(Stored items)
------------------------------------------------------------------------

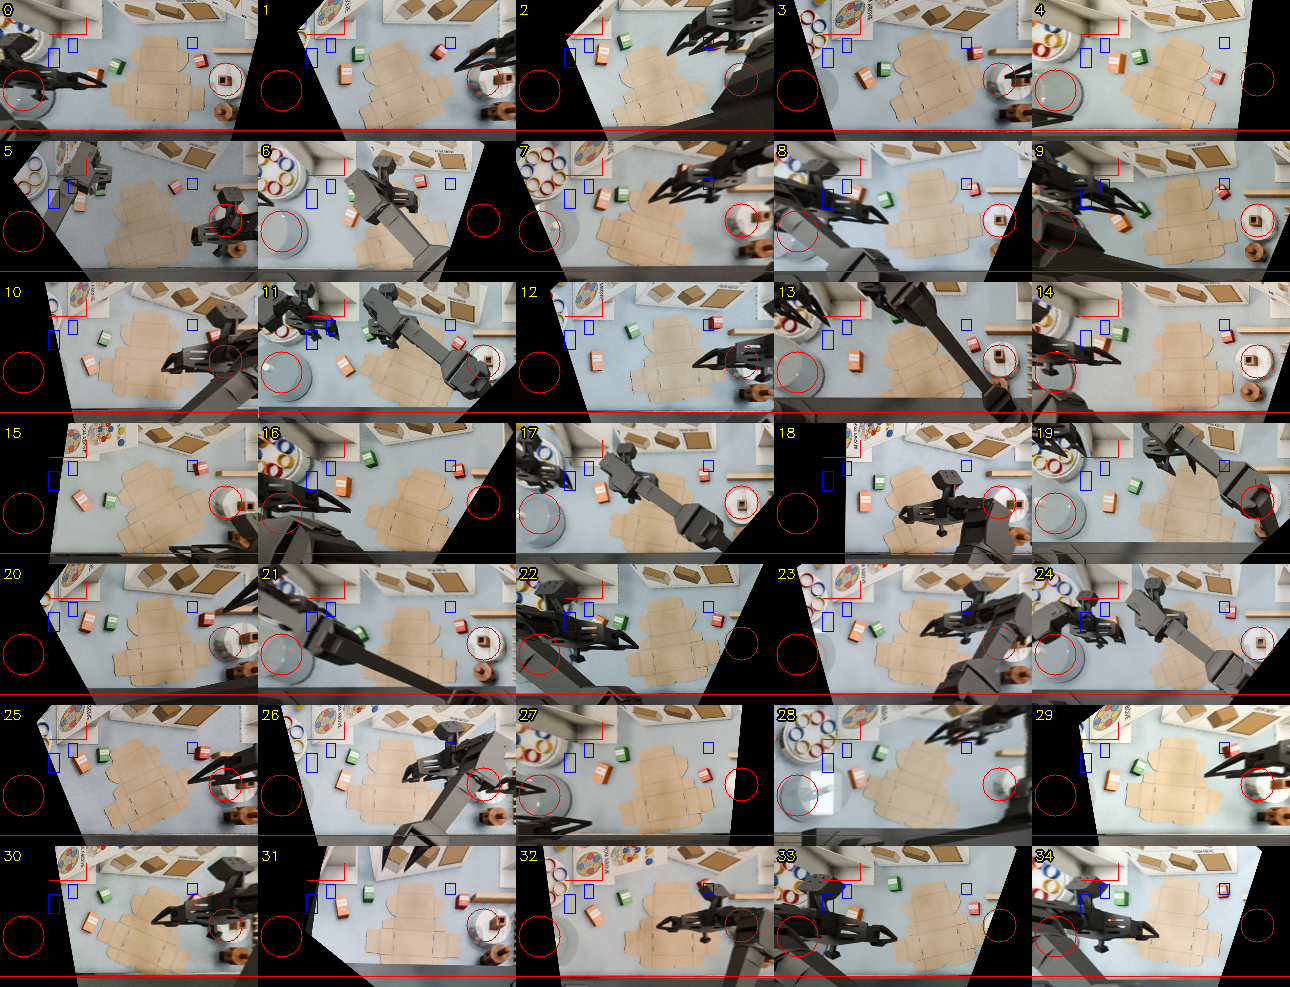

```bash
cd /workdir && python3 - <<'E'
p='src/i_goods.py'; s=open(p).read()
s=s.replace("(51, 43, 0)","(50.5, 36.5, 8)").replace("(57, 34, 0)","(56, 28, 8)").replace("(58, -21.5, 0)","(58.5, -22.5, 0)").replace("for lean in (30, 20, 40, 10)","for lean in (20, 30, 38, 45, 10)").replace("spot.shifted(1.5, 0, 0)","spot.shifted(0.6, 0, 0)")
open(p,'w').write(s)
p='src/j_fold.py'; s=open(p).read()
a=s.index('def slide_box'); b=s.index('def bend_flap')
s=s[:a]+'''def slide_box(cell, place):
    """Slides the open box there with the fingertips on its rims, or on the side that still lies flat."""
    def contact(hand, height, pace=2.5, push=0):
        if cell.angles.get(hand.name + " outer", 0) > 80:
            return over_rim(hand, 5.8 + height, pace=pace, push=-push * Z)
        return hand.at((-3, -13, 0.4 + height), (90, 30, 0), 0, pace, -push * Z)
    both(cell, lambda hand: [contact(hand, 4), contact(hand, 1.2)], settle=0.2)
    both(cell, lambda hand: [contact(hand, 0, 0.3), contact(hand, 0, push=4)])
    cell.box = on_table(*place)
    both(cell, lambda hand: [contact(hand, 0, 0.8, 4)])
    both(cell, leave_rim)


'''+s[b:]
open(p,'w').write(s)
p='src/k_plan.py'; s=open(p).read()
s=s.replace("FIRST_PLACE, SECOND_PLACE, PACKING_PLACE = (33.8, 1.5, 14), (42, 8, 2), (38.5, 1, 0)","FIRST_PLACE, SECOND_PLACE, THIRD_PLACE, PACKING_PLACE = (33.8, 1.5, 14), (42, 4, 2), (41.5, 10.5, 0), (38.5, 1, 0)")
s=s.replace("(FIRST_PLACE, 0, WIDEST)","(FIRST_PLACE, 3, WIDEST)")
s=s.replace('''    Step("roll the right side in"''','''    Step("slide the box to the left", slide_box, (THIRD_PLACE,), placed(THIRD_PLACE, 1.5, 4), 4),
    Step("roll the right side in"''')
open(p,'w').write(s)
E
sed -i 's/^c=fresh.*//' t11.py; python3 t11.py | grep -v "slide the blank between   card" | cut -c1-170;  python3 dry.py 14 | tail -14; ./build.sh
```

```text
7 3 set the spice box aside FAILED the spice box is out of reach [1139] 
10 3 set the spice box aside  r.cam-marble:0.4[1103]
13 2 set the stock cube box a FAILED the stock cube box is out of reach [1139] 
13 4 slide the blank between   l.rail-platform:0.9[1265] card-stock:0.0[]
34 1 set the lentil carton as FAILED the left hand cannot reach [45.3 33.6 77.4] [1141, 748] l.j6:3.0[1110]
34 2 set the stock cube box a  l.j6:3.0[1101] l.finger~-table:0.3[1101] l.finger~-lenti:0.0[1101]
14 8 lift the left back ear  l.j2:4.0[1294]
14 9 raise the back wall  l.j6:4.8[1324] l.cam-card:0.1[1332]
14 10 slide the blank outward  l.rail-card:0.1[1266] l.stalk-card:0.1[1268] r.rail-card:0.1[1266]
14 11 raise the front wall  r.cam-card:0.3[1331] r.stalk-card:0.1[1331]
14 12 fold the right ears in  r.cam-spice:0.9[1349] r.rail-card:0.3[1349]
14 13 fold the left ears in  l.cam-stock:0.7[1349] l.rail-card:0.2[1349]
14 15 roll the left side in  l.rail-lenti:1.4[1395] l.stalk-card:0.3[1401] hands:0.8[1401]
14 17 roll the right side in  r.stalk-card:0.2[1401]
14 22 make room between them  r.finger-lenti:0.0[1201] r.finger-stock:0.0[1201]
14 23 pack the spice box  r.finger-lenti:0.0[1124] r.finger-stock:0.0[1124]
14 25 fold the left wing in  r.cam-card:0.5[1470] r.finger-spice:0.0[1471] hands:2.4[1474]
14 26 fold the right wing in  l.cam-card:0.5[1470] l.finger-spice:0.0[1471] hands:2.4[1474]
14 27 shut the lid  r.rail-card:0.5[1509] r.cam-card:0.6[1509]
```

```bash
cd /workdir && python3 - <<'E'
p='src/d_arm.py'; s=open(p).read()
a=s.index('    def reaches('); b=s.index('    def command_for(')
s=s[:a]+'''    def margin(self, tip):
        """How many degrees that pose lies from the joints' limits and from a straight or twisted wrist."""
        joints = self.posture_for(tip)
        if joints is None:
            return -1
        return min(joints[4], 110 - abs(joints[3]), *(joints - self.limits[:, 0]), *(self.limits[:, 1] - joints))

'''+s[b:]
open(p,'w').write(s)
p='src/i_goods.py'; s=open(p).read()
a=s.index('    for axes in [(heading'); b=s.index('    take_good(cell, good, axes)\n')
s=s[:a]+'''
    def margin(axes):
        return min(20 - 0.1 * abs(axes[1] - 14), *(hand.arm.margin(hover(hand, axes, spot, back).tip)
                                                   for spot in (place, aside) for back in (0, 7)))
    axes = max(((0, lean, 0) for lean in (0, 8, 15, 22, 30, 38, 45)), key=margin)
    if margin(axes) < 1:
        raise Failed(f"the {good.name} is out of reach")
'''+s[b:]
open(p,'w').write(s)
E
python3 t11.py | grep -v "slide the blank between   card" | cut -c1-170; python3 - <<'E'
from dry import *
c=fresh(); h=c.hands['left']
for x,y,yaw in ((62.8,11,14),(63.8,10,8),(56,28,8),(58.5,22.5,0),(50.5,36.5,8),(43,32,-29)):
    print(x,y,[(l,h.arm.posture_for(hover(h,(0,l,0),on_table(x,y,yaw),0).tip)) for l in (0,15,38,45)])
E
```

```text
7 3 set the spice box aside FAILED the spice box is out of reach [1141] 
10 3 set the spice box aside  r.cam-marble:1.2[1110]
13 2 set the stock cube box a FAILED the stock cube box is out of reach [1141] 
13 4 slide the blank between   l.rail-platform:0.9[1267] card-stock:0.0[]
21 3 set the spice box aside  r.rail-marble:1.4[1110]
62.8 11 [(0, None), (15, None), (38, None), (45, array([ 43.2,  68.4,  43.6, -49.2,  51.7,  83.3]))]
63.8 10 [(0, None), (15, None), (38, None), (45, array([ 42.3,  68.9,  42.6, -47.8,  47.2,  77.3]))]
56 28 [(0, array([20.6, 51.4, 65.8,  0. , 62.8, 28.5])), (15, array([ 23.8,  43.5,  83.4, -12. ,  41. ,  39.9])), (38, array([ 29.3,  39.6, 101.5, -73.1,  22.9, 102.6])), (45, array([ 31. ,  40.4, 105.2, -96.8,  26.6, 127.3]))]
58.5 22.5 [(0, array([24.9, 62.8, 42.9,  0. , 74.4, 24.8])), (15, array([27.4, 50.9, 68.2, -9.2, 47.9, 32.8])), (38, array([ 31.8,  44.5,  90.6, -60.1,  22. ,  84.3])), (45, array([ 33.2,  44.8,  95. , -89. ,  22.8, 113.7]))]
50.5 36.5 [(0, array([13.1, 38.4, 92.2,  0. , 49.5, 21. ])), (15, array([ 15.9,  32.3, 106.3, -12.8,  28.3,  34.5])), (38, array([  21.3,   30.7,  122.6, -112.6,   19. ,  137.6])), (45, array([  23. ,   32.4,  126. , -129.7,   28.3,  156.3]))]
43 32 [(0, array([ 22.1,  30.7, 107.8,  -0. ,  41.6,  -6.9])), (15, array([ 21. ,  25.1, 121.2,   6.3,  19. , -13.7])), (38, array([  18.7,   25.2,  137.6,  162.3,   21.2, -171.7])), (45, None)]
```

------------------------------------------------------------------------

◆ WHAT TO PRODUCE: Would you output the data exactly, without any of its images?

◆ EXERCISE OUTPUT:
```bash
cd /workdir && python3 - <<'E'
p='src/i_goods.py'; s=open(p).read()
s=s.replace("(51, 43, 0)","(50.5, 36.5, 8)").replace("(57, 34, 0)","(56, 28, 8)").replace("(58, -21.5, 0)","(58.5, -22.5, 0)").replace("for lean in (30, 20, 40, 10)","for lean in (20, 30, 38, 45, 10)").replace("spot.shifted(1.5, 0, 0)","spot.shifted(0.6, 0, 0)")
open(p,'w').write(s)
p='src/j_fold.py'; s=open(p).read()
a=s.index('def slide_box'); b=s.index('def bend_flap')
s=s[:a]+'''def slide_box(cell, place):
    """Slides the open box there with the fingertips on its rims, or on the side that still lies flat."""
    def contact(hand, height, pace=2.5, push=0):
        if cell.angles.get(hand.name + " outer", 0) > 80:
            return over_rim(hand, 5.8 + height, pace=pace, push=-push * Z)
        return hand.at((-3, -13, 0.4 + height), (90, 30, 0), 0, pace, -push * Z)
    both(cell, lambda hand: [contact(hand, 4), contact(hand, 1.2)], settle=0.2)
    both(cell, lambda hand: [contact(hand, 0, 0.3), contact(hand, 0, push=4)])
    cell.box = on_table(*place)
    both(cell, lambda hand: [contact(hand, 0, 0.8, 4)])
    both(cell, leave_rim)


'''+s[b:]
open(p,'w').write(s)
p='src/k_plan.py'; s=open(p).read()
s=s.replace("FIRST_PLACE, SECOND_PLACE, PACKING_PLACE = (33.8, 1.5, 14), (42, 8, 2), (38.5, 1, 0)","FIRST_PLACE, SECOND_PLACE, THIRD_PLACE, PACKING_PLACE = (33.8, 1.5, 14), (42, 4, 2), (41.5, 10.5, 0), (38.5, 1, 0)")
s=s.replace("(FIRST_PLACE, 0, WIDEST)","(FIRST_PLACE, 3, WIDEST)")
s=s.replace('''    Step("roll the right side in"''','''    Step("slide the box to the left", slide_box, (THIRD_PLACE,), placed(THIRD_PLACE, 1.5, 4), 4),
    Step("roll the right side in"''')
open(p,'w').write(s)
E
sed -i 's/^c=fresh.*//' t11.py; python3 t11.py | grep -v "slide the blank between   card" | cut -c1-170;  python3 dry.py 14 | tail -14; ./build.sh
```

```text
7 3 set the spice box aside FAILED the spice box is out of reach [1139] 
10 3 set the spice box aside  r.cam-marble:0.4[1103]
13 2 set the stock cube box a FAILED the stock cube box is out of reach [1139] 
13 4 slide the blank between   l.rail-platform:0.9[1265] card-stock:0.0[]
34 1 set the lentil carton as FAILED the left hand cannot reach [45.3 33.6 77.4] [1141, 748] l.j6:3.0[1110]
34 2 set the stock cube box a  l.j6:3.0[1101] l.finger~-table:0.3[1101] l.finger~-lenti:0.0[1101]
14 8 lift the left back ear  l.j2:4.0[1294]
14 9 raise the back wall  l.j6:4.8[1324] l.cam-card:0.1[1332]
14 10 slide the blank outward  l.rail-card:0.1[1266] l.stalk-card:0.1[1268] r.rail-card:0.1[1266]
14 11 raise the front wall  r.cam-card:0.3[1331] r.stalk-card:0.1[1331]
14 12 fold the right ears in  r.cam-spice:0.9[1349] r.rail-card:0.3[1349]
14 13 fold the left ears in  l.cam-stock:0.7[1349] l.rail-card:0.2[1349]
14 15 roll the left side in  l.rail-lenti:1.4[1395] l.stalk-card:0.3[1401] hands:0.8[1401]
14 17 roll the right side in  r.stalk-card:0.2[1401]
14 22 make room between them  r.finger-lenti:0.0[1201] r.finger-stock:0.0[1201]
14 23 pack the spice box  r.finger-lenti:0.0[1124] r.finger-stock:0.0[1124]
14 25 fold the left wing in  r.cam-card:0.5[1470] r.finger-spice:0.0[1471] hands:2.4[1474]
14 26 fold the right wing in  l.cam-card:0.5[1470] l.finger-spice:0.0[1471] hands:2.4[1474]
14 27 shut the lid  r.rail-card:0.5[1509] r.cam-card:0.6[1509]
```

```bash
cd /workdir && python3 - <<'E'
p='src/d_arm.py'; s=open(p).read()
a=s.index('    def reaches('); b=s.index('    def command_for(')
s=s[:a]+'''    def margin(self, tip):
        """How many degrees that pose lies from the joints' limits and from a straight or twisted wrist."""
        joints = self.posture_for(tip)
        if joints is None:
            return -1
        return min(joints[4], 110 - abs(joints[3]), *(joints - self.limits[:, 0]), *(self.limits[:, 1] - joints))

'''+s[b:]
open(p,'w').write(s)
p='src/i_goods.py'; s=open(p).read()
a=s.index('    for axes in [(heading'); b=s.index('    take_good(cell, good, axes)\n')
s=s[:a]+'''
    def margin(axes):
        return min(20 - 0.1 * abs(axes[1] - 14), *(hand.arm.margin(hover(hand, axes, spot, back).tip)
                                                   for spot in (place, aside) for back in (0, 7)))
    axes = max(((0, lean, 0) for lean in (0, 8, 15, 22, 30, 38, 45)), key=margin)
    if margin(axes) < 1:
        raise Failed(f"the {good.name} is out of reach")
'''+s[b:]
open(p,'w').write(s)
E
python3 t11.py | grep -v "slide the blank between   card" | cut -c1-170; python3 - <<'E'
from dry import *
c=fresh(); h=c.hands['left']
for x,y,yaw in ((62.8,11,14),(63.8,10,8),(56,28,8),(58.5,22.5,0),(50.5,36.5,8),(43,32,-29)):
    print(x,y,[(l,h.arm.posture_for(hover(h,(0,l,0),on_table(x,y,yaw),0).tip)) for l in (0,15,38,45)])
E
```

```text
7 3 set the spice box aside FAILED the spice box is out of reach [1141] 
10 3 set the spice box aside  r.cam-marble:1.2[1110]
13 2 set the stock cube box a FAILED the stock cube box is out of reach [1141] 
13 4 slide the blank between   l.rail-platform:0.9[1267] card-stock:0.0[]
21 3 set the spice box aside  r.rail-marble:1.4[1110]
62.8 11 [(0, None), (15, None), (38, None), (45, array([ 43.2,  68.4,  43.6, -49.2,  51.7,  83.3]))]
63.8 10 [(0, None), (15, None), (38, None), (45, array([ 42.3,  68.9,  42.6, -47.8,  47.2,  77.3]))]
56 28 [(0, array([20.6, 51.4, 65.8,  0. , 62.8, 28.5])), (15, array([ 23.8,  43.5,  83.4, -12. ,  41. ,  39.9])), (38, array([ 29.3,  39.6, 101.5, -73.1,  22.9, 102.6])), (45, array([ 31. ,  40.4, 105.2, -96.8,  26.6, 127.3]))]
58.5 22.5 [(0, array([24.9, 62.8, 42.9,  0. , 74.4, 24.8])), (15, array([27.4, 50.9, 68.2, -9.2, 47.9, 32.8])), (38, array([ 31.8,  44.5,  90.6, -60.1,  22. ,  84.3])), (45, array([ 33.2,  44.8,  95. , -89. ,  22.8, 113.7]))]
50.5 36.5 [(0, array([13.1, 38.4, 92.2,  0. , 49.5, 21. ])), (15, array([ 15.9,  32.3, 106.3, -12.8,  28.3,  34.5])), (38, array([  21.3,   30.7,  122.6, -112.6,   19. ,  137.6])), (45, array([  23. ,   32.4,  126. , -129.7,   28.3,  156.3]))]
43 32 [(0, array([ 22.1,  30.7, 107.8,  -0. ,  41.6,  -6.9])), (15, array([ 21. ,  25.1, 121.2,   6.3,  19. , -13.7])), (38, array([  18.7,   25.2,  137.6,  162.3,   21.2, -171.7])), (45, None)]
```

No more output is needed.